Studies have shown that commercial airliners burn substantial amounts of fuel while taxiing under their own power, a problem which could be optimized with autonomous tugs that could tow aircraft most or all of the distance to the runway. As an added benefit, this would also decrease CO2 emissions around airports. “Engine-off taxiing” would likely save billions of dollars in fuel costs over the course of a decade.
Electric Green Taxiing System installed on an Airbus A320.
When combined with other technologies like the Electric Green Taxiing System (EGTS) from Honeywell and Safran (which places electric motors in the main wheels to enable ground movements without the use of the engines) there is significant opportunity to decrease both noise and air pollution within the vicinity of airports, which would be an very welcome change for neighborhoods in the vicinity of airports around the world.
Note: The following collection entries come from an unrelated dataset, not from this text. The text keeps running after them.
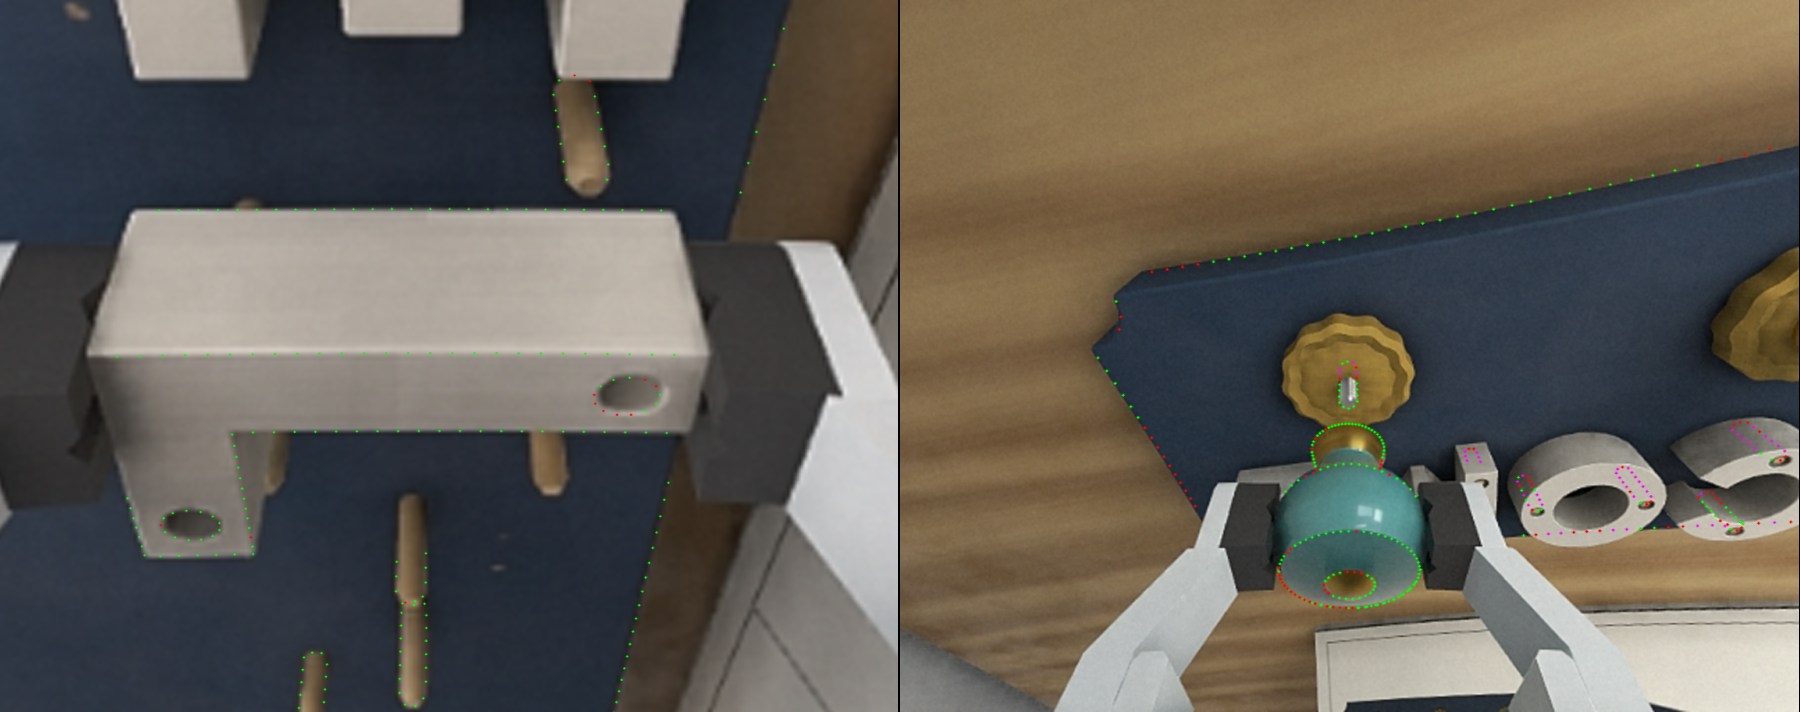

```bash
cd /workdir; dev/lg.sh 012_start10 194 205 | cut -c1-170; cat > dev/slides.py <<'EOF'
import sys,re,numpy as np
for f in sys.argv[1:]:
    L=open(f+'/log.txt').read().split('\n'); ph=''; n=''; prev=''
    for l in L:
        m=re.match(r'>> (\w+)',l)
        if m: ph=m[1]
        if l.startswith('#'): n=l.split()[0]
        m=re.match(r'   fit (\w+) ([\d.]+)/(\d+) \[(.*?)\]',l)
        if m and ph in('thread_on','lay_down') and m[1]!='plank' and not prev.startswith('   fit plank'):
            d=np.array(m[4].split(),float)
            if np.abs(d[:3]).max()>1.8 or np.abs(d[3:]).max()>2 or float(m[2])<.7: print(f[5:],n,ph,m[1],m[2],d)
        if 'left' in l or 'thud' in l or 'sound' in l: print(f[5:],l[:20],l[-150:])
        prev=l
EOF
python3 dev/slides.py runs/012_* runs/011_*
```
A networked fleet of self-driving aircraft tugs could also reduce human workload while increasing efficiency on the tarmac. As airports become more congested, autonomous networked ground vehicles could ultimately increase efficiency and safety. However, it will probably take some time to ensure they’re ready to be fully integrated into the frenzy of airport operations. Major questions about how autonomous versions of the remote controlled tugs would interact with other ground vehicles (autonomous, robotic or otherwise) and especially with aircraft and humans will need to be sufficiently answered in order to satisfy safety concerns.
Depending on the weight of your aircraft, you could expect to pay anywhere from $4,000 to well over $10,000 for a remote control electric tug. If that cost could be distributed over several aircraft, such as those maintained by a fixed base operator (FBO), the remote control tug could easily pay for itself in short order.
While we’re waiting for the increasingly-automated airports of the future (which hopefully don’t look like this concept) to materialize, a remote control aircraft tug is still an extremely cool and useful thing to have in your hangar, no matter what kind of aircraft you fly.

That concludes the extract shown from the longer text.